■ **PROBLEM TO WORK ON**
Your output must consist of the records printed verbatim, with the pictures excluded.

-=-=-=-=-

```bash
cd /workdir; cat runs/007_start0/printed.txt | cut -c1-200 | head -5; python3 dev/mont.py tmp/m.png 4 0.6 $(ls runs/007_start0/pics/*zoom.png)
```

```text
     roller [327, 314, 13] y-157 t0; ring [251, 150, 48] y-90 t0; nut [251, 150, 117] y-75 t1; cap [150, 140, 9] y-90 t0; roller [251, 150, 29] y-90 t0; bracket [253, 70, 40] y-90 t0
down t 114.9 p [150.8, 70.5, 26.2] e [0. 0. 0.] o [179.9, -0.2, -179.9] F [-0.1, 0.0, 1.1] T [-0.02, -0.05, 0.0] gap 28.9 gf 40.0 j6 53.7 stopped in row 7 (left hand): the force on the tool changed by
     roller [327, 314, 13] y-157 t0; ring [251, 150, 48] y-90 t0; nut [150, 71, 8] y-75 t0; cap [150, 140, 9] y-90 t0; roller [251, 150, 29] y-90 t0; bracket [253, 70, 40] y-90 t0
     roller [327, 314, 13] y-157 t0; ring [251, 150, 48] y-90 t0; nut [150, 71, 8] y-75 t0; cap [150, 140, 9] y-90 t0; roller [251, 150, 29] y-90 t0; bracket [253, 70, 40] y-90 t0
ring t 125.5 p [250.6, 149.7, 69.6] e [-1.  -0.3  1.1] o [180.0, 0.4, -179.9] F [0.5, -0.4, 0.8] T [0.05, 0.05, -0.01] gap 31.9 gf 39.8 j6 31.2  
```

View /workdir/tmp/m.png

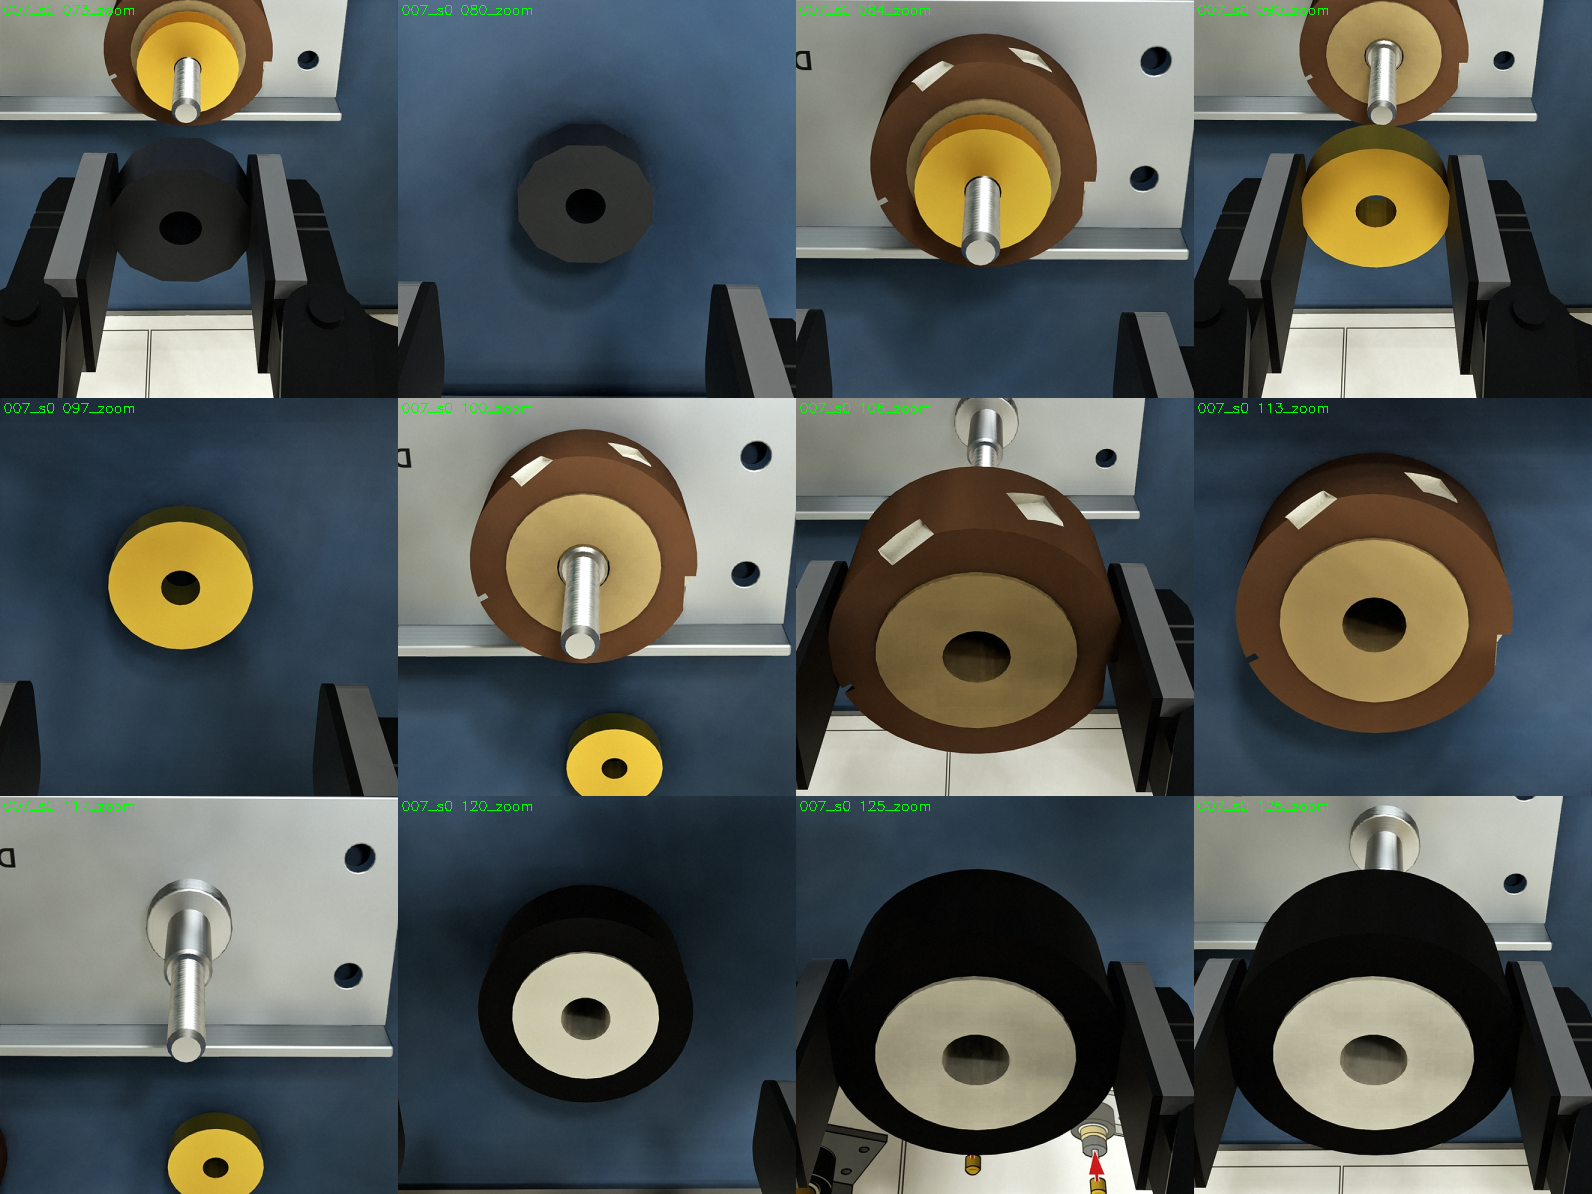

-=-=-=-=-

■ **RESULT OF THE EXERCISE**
```bash
cd /workdir; cat runs/007_start0/printed.txt | cut -c1-200 | head -5; python3 dev/mont.py tmp/m.png 4 0.6 $(ls runs/007_start0/pics/*zoom.png)
```

```text
     roller [327, 314, 13] y-157 t0; ring [251, 150, 48] y-90 t0; nut [251, 150, 117] y-75 t1; cap [150, 140, 9] y-90 t0; roller [251, 150, 29] y-90 t0; bracket [253, 70, 40] y-90 t0
down t 114.9 p [150.8, 70.5, 26.2] e [0. 0. 0.] o [179.9, -0.2, -179.9] F [-0.1, 0.0, 1.1] T [-0.02, -0.05, 0.0] gap 28.9 gf 40.0 j6 53.7 stopped in row 7 (left hand): the force on the tool changed by
     roller [327, 314, 13] y-157 t0; ring [251, 150, 48] y-90 t0; nut [150, 71, 8] y-75 t0; cap [150, 140, 9] y-90 t0; roller [251, 150, 29] y-90 t0; bracket [253, 70, 40] y-90 t0
     roller [327, 314, 13] y-157 t0; ring [251, 150, 48] y-90 t0; nut [150, 71, 8] y-75 t0; cap [150, 140, 9] y-90 t0; roller [251, 150, 29] y-90 t0; bracket [253, 70, 40] y-90 t0
ring t 125.5 p [250.6, 149.7, 69.6] e [-1.  -0.3  1.1] o [180.0, 0.4, -179.9] F [0.5, -0.4, 0.8] T [0.05, 0.05, -0.01] gap 31.9 gf 39.8 j6 31.2  
```

View /workdir/tmp/m.png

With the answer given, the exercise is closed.